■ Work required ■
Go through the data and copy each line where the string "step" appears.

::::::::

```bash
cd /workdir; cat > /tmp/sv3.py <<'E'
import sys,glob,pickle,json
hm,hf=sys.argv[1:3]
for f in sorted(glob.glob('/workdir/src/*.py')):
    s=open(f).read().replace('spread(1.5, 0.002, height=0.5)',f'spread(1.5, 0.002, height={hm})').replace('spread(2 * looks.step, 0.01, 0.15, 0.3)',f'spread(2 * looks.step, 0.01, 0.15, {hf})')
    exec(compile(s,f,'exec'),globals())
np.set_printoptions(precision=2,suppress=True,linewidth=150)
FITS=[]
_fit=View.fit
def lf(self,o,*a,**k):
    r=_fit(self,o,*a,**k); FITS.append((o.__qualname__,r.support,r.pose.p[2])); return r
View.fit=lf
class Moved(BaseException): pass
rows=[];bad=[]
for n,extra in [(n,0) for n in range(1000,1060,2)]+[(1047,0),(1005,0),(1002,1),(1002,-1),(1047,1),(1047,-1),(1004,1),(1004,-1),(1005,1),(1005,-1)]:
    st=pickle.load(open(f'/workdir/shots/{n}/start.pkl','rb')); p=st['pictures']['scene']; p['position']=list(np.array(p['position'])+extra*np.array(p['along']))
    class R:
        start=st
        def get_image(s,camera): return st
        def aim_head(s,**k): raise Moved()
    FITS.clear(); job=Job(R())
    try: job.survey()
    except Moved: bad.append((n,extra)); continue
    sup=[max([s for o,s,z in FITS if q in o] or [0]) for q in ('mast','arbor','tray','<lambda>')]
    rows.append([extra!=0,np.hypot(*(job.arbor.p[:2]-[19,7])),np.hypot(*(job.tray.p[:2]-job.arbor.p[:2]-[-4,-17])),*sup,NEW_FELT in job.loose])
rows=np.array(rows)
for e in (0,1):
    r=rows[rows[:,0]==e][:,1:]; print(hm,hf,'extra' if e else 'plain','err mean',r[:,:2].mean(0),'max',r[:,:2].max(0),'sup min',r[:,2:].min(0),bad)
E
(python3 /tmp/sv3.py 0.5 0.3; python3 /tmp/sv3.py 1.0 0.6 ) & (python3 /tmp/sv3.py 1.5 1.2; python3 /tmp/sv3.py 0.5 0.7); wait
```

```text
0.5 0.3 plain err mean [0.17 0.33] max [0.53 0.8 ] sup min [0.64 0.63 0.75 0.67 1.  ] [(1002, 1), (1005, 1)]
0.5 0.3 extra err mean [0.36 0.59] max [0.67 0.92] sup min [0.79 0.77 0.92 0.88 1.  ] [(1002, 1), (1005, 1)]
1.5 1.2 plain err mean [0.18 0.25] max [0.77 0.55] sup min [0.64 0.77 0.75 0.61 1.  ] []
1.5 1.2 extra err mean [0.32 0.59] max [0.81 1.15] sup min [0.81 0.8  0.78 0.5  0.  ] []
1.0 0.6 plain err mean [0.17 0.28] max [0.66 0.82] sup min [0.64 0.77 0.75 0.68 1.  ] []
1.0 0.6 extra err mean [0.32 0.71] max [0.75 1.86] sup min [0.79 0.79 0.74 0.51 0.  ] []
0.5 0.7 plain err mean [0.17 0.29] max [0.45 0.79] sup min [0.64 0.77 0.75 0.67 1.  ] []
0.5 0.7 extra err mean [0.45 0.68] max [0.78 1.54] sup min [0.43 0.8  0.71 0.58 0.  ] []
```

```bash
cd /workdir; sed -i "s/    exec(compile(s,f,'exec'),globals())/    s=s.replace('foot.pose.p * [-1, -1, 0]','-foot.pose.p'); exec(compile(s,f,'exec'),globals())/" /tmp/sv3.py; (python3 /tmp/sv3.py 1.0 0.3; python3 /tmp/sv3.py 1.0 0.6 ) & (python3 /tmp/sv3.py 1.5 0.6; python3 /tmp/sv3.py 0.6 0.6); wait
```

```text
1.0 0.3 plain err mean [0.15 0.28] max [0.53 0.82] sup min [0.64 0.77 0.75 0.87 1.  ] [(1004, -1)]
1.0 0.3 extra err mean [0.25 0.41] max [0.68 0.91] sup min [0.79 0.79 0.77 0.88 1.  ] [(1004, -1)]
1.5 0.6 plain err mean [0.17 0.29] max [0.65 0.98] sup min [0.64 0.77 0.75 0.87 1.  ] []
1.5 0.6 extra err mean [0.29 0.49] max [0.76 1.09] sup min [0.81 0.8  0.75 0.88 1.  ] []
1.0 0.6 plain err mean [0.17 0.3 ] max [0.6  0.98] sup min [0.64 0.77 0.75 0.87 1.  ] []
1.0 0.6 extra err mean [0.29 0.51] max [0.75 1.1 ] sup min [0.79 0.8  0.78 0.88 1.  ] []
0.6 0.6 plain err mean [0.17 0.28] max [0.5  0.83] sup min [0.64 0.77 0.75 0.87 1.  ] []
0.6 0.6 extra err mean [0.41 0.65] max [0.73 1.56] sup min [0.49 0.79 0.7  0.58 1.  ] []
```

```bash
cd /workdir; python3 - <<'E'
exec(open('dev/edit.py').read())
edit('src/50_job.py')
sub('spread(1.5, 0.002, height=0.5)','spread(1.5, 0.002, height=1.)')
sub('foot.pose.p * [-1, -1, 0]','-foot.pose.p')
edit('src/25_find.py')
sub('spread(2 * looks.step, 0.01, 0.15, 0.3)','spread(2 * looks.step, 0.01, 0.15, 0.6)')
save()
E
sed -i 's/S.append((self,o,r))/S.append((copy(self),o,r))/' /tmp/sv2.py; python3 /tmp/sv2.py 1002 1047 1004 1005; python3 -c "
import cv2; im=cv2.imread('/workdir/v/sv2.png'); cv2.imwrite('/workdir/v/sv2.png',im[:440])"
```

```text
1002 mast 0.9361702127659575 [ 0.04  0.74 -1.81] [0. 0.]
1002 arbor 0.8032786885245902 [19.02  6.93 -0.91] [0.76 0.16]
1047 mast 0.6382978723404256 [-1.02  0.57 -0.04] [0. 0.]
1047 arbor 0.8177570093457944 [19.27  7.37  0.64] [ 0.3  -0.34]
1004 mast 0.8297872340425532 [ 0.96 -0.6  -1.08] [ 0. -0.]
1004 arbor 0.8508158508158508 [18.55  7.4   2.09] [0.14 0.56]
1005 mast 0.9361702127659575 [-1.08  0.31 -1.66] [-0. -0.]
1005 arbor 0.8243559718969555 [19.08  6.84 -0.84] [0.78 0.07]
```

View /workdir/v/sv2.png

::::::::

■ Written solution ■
    s=open(f).read().replace('spread(1.5, 0.002, height=0.5)',f'spread(1.5, 0.002, height={hm})').replace('spread(2 * looks.step, 0.01, 0.15, 0.3)',f'spread(2 * looks.step, 0.01, 0.15, {hf})')
sub('spread(2 * looks.step, 0.01, 0.15, 0.3)','spread(2 * looks.step, 0.01, 0.15, 0.6)')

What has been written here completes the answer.